Pour ce qui concerne les traitements, sauf s’il existe une insuffisance rénale ou une dénutrition majeure, ce sont les mêmes que chez l’adulte : « Pas de demi- doses ou de “pseudomédicaments” ; en la matière, le plus, c’est le mieux, précise le Dr Pellerin. L’hospitalisation est justifiée dans les cas où les patients dépressifs ont des idées suicidaires avérées et sont psychiquement dépendants d’un produit (l’alcool…) ou d’une personne (un fils, une épouse…). Dans tous les autres cas, il est préférable de l’éviter dans la mesure où, d’un côté, elle génère une situation de dépendance chez ceux qui n’en souffraient pas, et, de l’autre, s’accompagne souvent d’un isolement qui prédispose au passage à l’acte.

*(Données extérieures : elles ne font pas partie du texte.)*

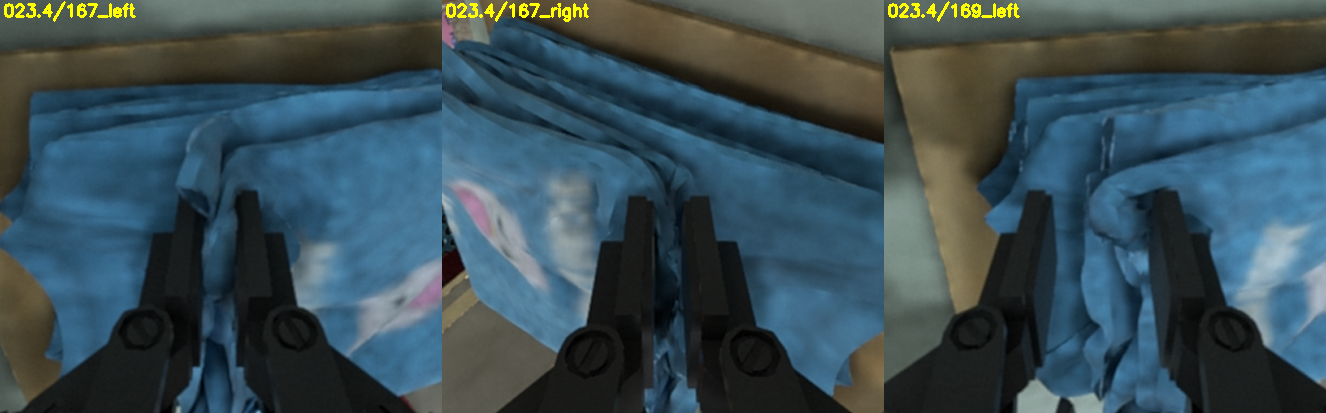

Quant aux familles, il faut savoir composer avec elles sans faire alliance “face au patient”, bref, les intégrer au dispositif de soins en veillant à garder sa neutralité. »
→ Psychothérapie et antidépresseurs sont indispensables et complémentaires.
→ Poursuivre le traitement pendant au moins 4 à 6 mois après amélioration des symptômes.
→ S’inquiéter des prises trop longues de traitements anxiolytique ou hypnotique (risque de dépendance).
→ Ne jamais arrêter brutalement le traitement afin d’éviter la réapparition de signes dépressifs ou de sevrage.
→ En cas de tremblements, de comportement agressif, de nausées sous IRS, premiers signes d’un syndrome sérotoninergique, s’interroger sur l’existence de comédications.
DR AYMERIC REYRE PSYCHIATRE PH À L’HÔPITAL AVICENNE
Le Dr Aymeric Reyre considère que la dépression est une crise existentielle qui vient dire quelque chose de la vie psychique du patient à un moment donné de son parcours et qu’il y a lieu, pour dépasser cette crise, d’amener le patient à modifier quelque chose de son « économie psychique ». Les antidépresseurs ne peuvent donc rien à ce niveau : ils ont une action plus symptomatique que curative. Ils agissent en créant une sorte d’anesthésie affective qui permet aux patients de « se détacher » de la douleur de la dépression, ce qui ne veut pas dire qu’ils la guérissent. La psychothérapie est donc incontournable.
Le Dr Reyre souligne par ailleurs le fait que les classifications actuelles (CIM10 - DSMIV), en « simplifiant » la définition de la dépression – autrefois considérée comme un syndrome révélateur d’une crise chez un névrosé ou un psychotique et non comme une maladie à part entière –, ont contribué à augmenter « artificiellement » le nombre des patients considérés comme dépressifs. Il insiste sur la nécessité de différencier la réaction de douleur normale face aux événements difficiles de la vie d’authentiques dépressions témoignant de moments de crise liés à une fragilité interne profonde. Il différencie encore les dépressions exogènes, faisant écho à des pertes douloureuses et objectivables (décès, maladie, chômage…), des dépressions endogènes sans facteur causal évident.